Marijuana, Water Bills Approved by West Virginia Legislature
CHARLESTON (AP) — West Virginia lawmakers have voted to raise water-pollution limits, legalize medical marijuana, end school standardized testing aligned with the Common Core curriculum and hold a voter referendum this year on issuing $1.6 billion in bonds to rebuild state highways and bridges.
The House and Senate, which ended their two-month session Sunday, also passed a $4.1 billion general fund budget with no tax increases and steeper cuts to higher education and Medicaid than Gov. Jim Justice wanted. The move sets up a possible veto and extra session before the new fiscal year starts July 1.
Bills to revise sales, income and gasoline taxes all advanced but none were finally passed. A bill to authorize natural gas producers to drill when three-fourths of those with royalty rights agree also foundered.
Justice has already signed new laws to end regulation of about 2,300 above-ground storage tanks and to let industrial plants discharge cancer-causing and other chemicals based on the average flow in a waterway instead of its low flow, allowing larger discharges from individual sites.
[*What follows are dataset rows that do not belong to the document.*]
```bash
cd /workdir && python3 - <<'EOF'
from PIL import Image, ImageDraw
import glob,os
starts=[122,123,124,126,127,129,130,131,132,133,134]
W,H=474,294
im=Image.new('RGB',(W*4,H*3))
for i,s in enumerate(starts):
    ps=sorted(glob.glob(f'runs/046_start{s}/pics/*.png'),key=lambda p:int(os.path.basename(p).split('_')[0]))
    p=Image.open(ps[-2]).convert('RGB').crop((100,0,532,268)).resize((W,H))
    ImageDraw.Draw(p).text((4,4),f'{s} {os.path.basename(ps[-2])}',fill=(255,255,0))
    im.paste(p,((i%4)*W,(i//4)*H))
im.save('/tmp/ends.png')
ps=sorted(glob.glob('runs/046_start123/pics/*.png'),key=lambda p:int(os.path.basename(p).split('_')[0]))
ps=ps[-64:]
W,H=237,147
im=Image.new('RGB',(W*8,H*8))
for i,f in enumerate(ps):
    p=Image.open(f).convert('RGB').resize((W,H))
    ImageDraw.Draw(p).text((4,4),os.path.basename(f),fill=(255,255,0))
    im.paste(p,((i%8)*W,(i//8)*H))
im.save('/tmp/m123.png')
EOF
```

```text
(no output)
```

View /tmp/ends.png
It also allows “mixing zones,” overlapping discharges from multiple sites.
“Water quality standards are the safe levels of pollutants that are allowed in our streams,” the West Virginia Manufacturers Association said, urging the change. “The standards are set so that such exposures are not harmful over long exposure periods.”
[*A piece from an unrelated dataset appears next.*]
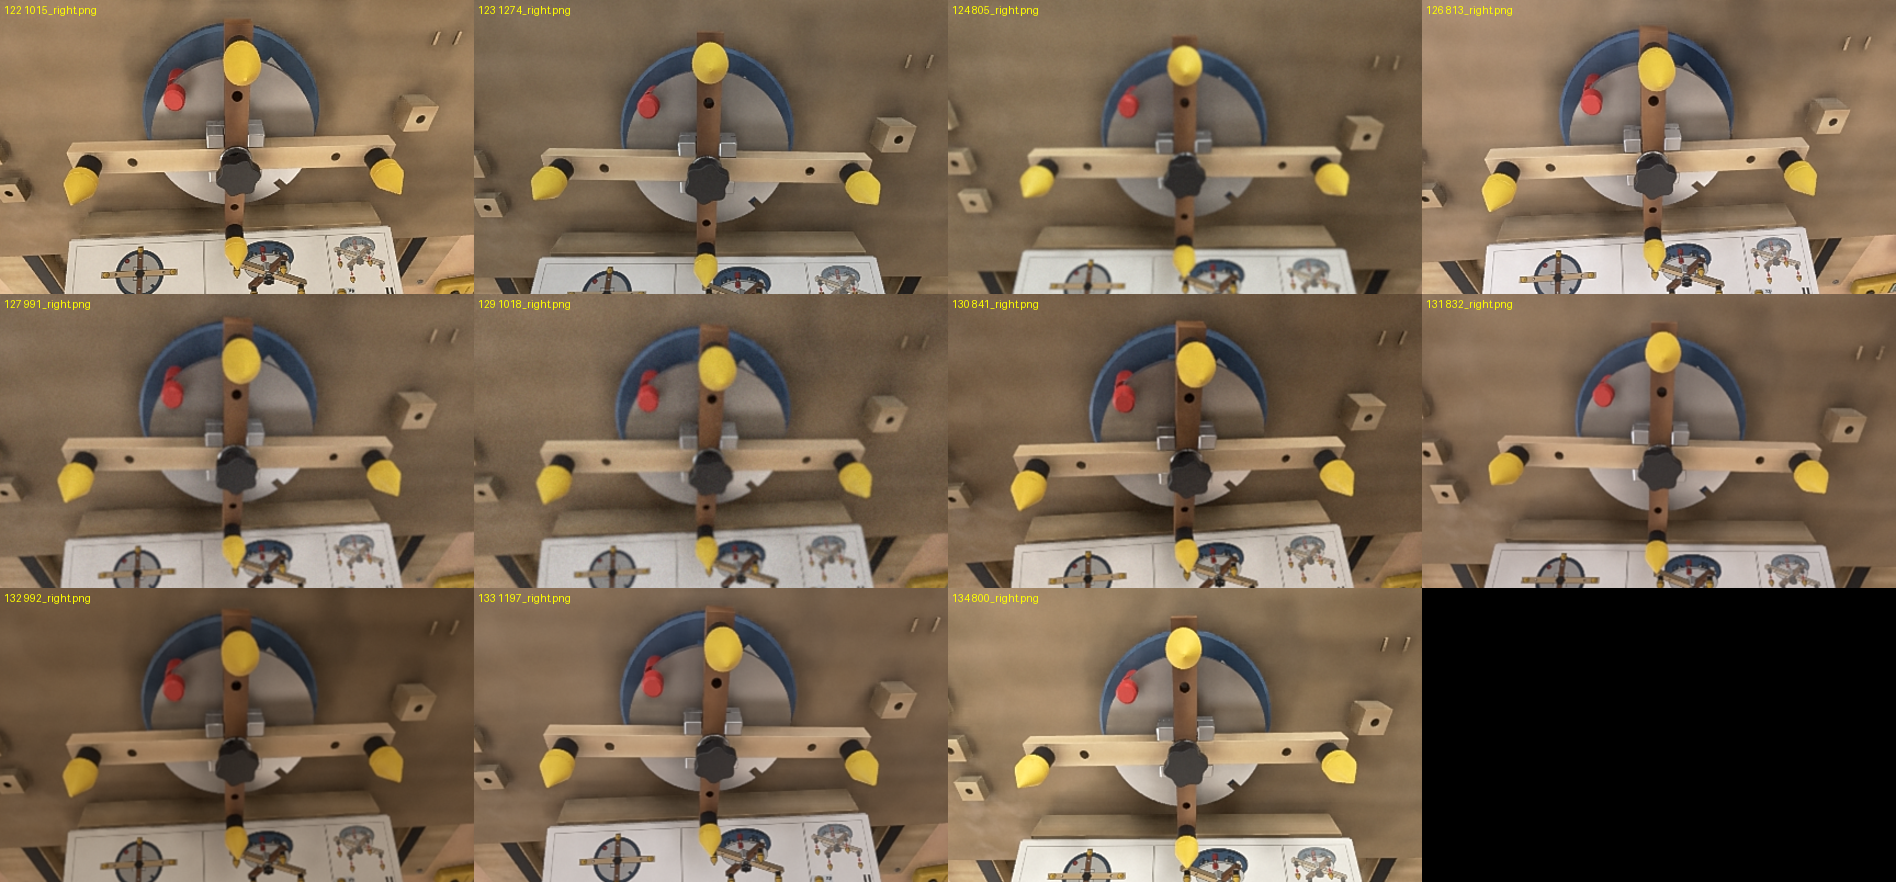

The West Virginia Rivers Coalition said there are issues especially with unknown results from mixing pollution discharges and not one example offered of a specific business that needed the change.
“I did not see one pro-environment measure even given consideration let alone passed,” Executive Director Angie Rosser said of the legislative session.
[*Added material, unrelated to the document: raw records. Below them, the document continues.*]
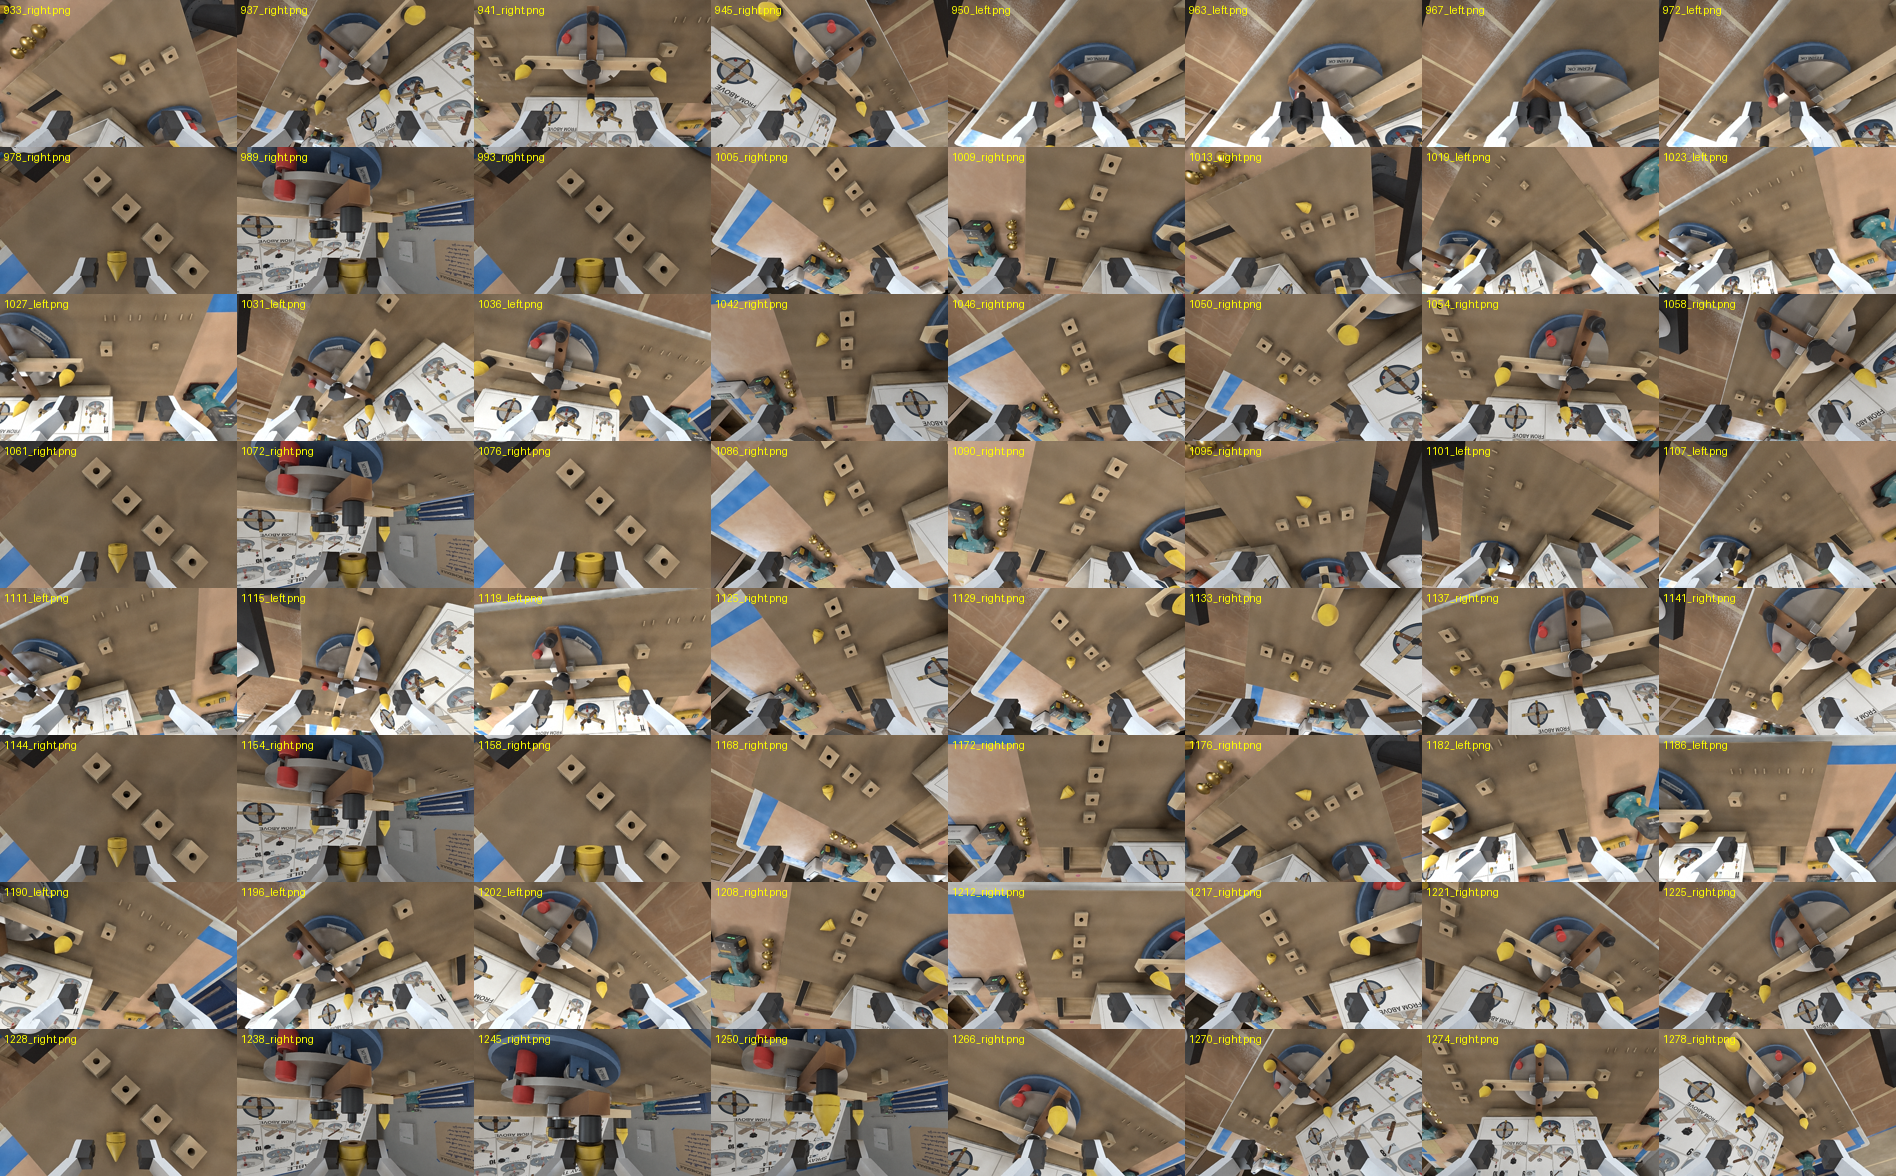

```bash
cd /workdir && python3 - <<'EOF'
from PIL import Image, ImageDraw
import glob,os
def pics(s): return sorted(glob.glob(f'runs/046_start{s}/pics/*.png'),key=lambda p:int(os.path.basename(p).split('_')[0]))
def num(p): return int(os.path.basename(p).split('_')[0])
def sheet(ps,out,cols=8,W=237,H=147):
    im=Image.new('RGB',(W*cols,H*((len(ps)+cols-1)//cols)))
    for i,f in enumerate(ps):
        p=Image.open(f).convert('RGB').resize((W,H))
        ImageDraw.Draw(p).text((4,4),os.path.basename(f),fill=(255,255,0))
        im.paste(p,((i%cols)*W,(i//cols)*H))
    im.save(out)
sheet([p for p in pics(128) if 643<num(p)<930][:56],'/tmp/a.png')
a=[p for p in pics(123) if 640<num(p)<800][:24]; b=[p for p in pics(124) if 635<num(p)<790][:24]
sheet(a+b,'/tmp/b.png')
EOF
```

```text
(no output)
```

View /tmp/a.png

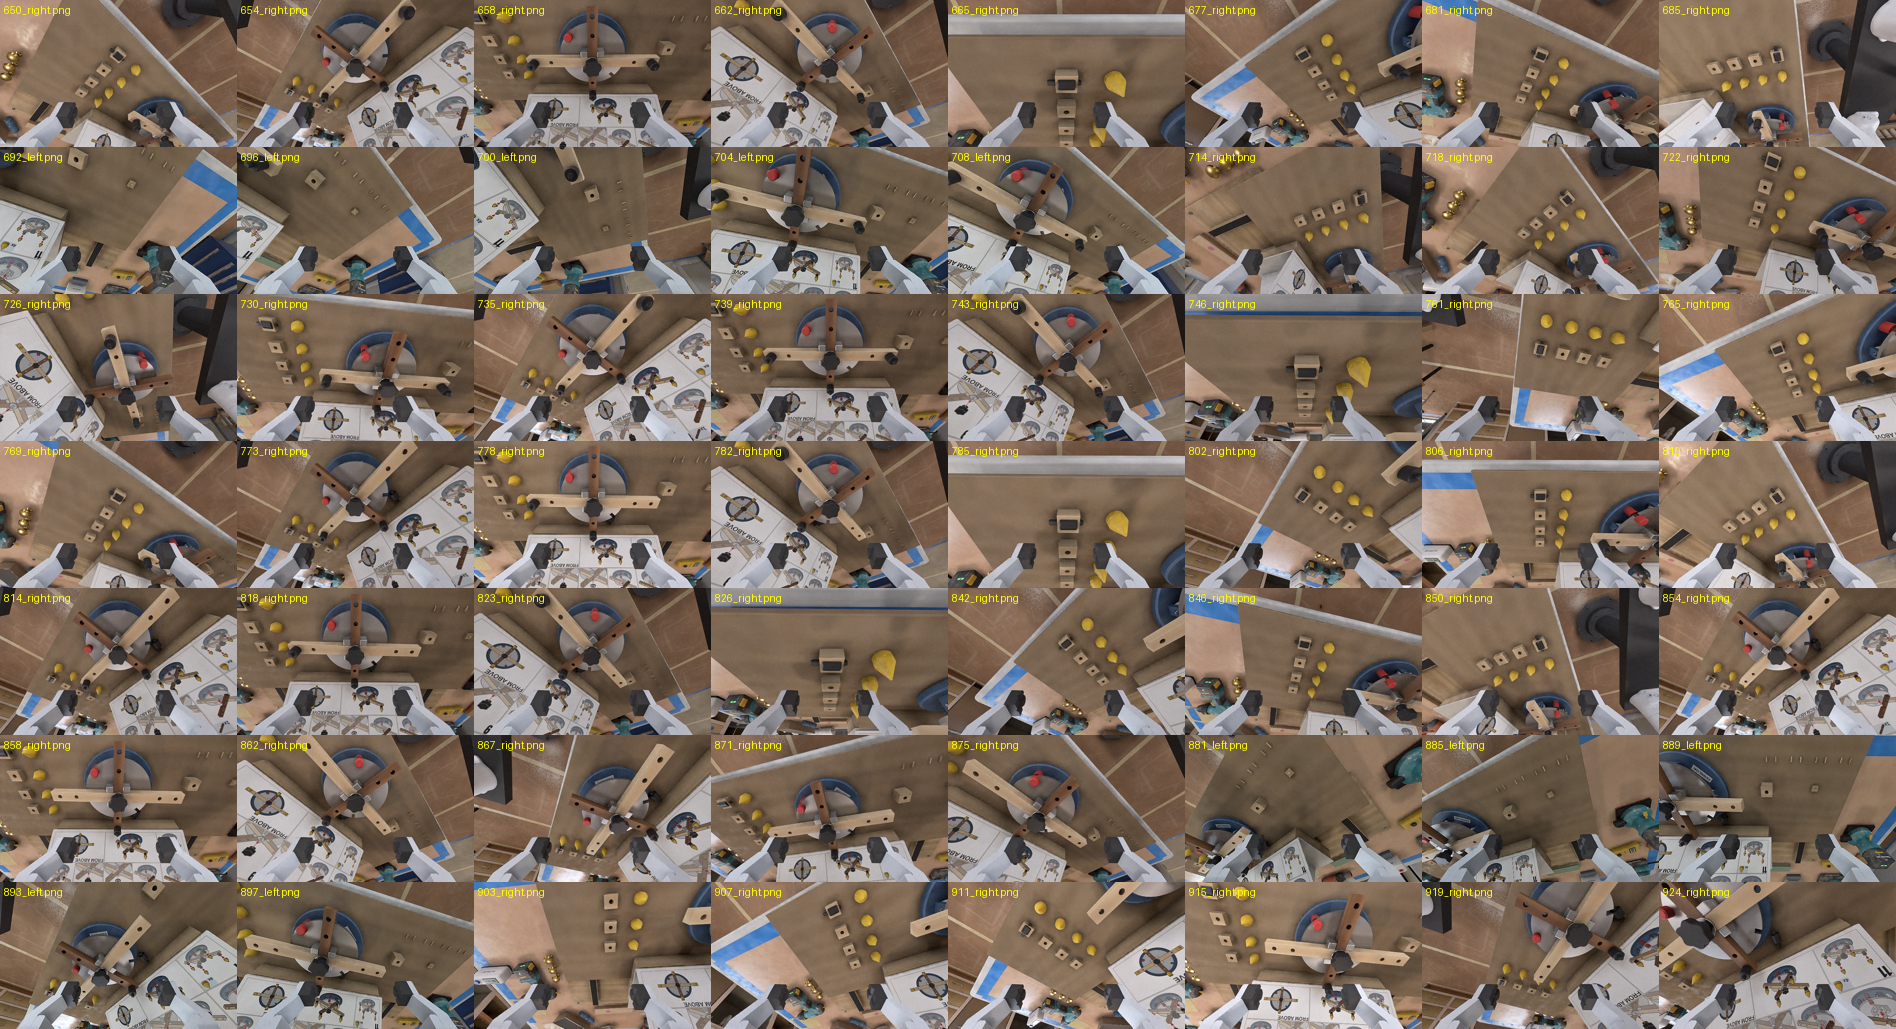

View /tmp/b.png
A bill backed by coal producers that passed both houses also would change measurements of related stream health, relying primarily on fish populations instead of insects.
Chris Hamilton, senior vice president of the West Virginia Coal Association, said the vote was overwhelming in support of the bill, which also modified regulations on diesel engines used underground and consolidated some state oversight boards.
The House and Senate agreed to legalize medical marijuana by prescription for patients who are terminally ill or who have seizures, cancer, chronic pain, post-traumatic stress disorder, AIDS and other specified conditions. Gov. Jim Justice said he’ll sign it. The bill doesn’t authorize smoking or patients growing their own plants. Patient identification cards could be issued starting July 1, 2019.
Both houses voted to criminalize “revenge porn,” posting someone’s intimate or sexually explicit images without their consent.
Both also voted to end $14 million in annual support for greyhound racing at the state’s two tracks. Justice vetoed that bill.
Lawmakers overrode an earlier Justice veto of legislation intended to clarify the West Virginia right-to-work law enacted last year. He said it’s currently before the state’s top court and that process shouldn’t be interfered with.
The bill approved by the Republican-controlled Legislature removes provisions from the law that would seem to exempt building and construction trade unions.
Enforcement has been blocked by a court injunction in a lawsuit brought by unions. They maintain the law illegally takes their assets since they still have to represent all employees in a union shop, including those that the law would allow to stop paying union dues.
Lawmakers voted to ban the current Smarter Balanced standardized tests in public schools that are aligned the Common Core curriculum.
They also authorized holding a referendum on $1.6 billion in bonding for Justice’s signature highway reconstruction program that would pursue matching federal funds as well. The governor said it would put thousands of West Virginians to work.
He proposed raising the gas tax 4.5 cents a gallon to support the bonds. The Senate passed the bill, but it died in the House.